O Assaltante
- Miguel Fernández

- 1 de abr. de 2017
- 2 min de leitura
Em 1972 ou 1973, o arquiteto Júlio Rubbo, que já fora diretor do Departamento de Limpeza Urbana de Porto Alegre, do Dmae, era personagem conhecido nacionalmente, bastante ativo na ABES, na Aidis e nos respectivos congressos. Ele morava em Porto Alegre.
Neste episódio, creio que ele estava diretor e/ou consultor em São Leopoldo (ou Gramado ou Canela segundo o Percy). As estradas eram mais estreitas do que hoje, e era comum as pessoas pedirem e darem carona, hábito que foi desaparecendo com o aumento da insegurança (assaltos, etc.). Também era muito comum as pessoas andarem armadas (causa e efeito na insegurança ou mera coincidência?).
Todos os dias pela manhã ele pegava o seu carro e dirigia até esses municípios. Voltava no fim da tarde. Numa das manhas, deu carona a um rapaz.
Numa das curvas achou estranho que o rapaz tivesse se desequilibrado a ponto de esbarrar/encostar nele, motorista. Ficou preocupado e apalpou o bolso do paletó com a carteira.
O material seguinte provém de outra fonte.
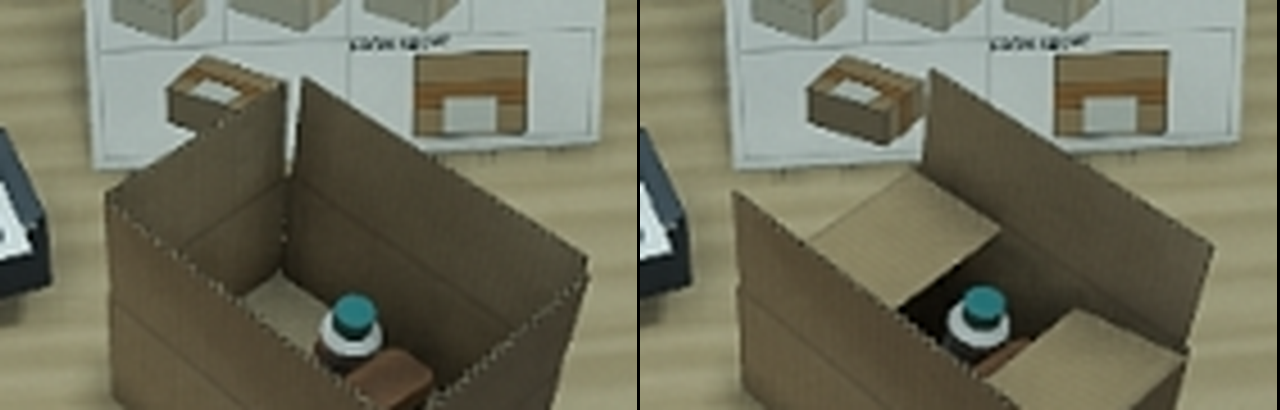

Não estava mais lá!
Pensando rápido, não disse nada e foi parando o carro alegando que parecia estar com um pneu furado e ia ver. Ao parar, já estava com a arma na mão e olhando fixo para o rapaz foi logo dizendo: "Passa a carteira".
Ordem obedecida, carteira entregue, o carona foi deixado ao sereno, no meio da
estrada, sem conversa.
Dia que corre, tudo normal, à tardinha, chegando em casa, sua esposa estava muito preocupada porque ele havia esquecido a carteira!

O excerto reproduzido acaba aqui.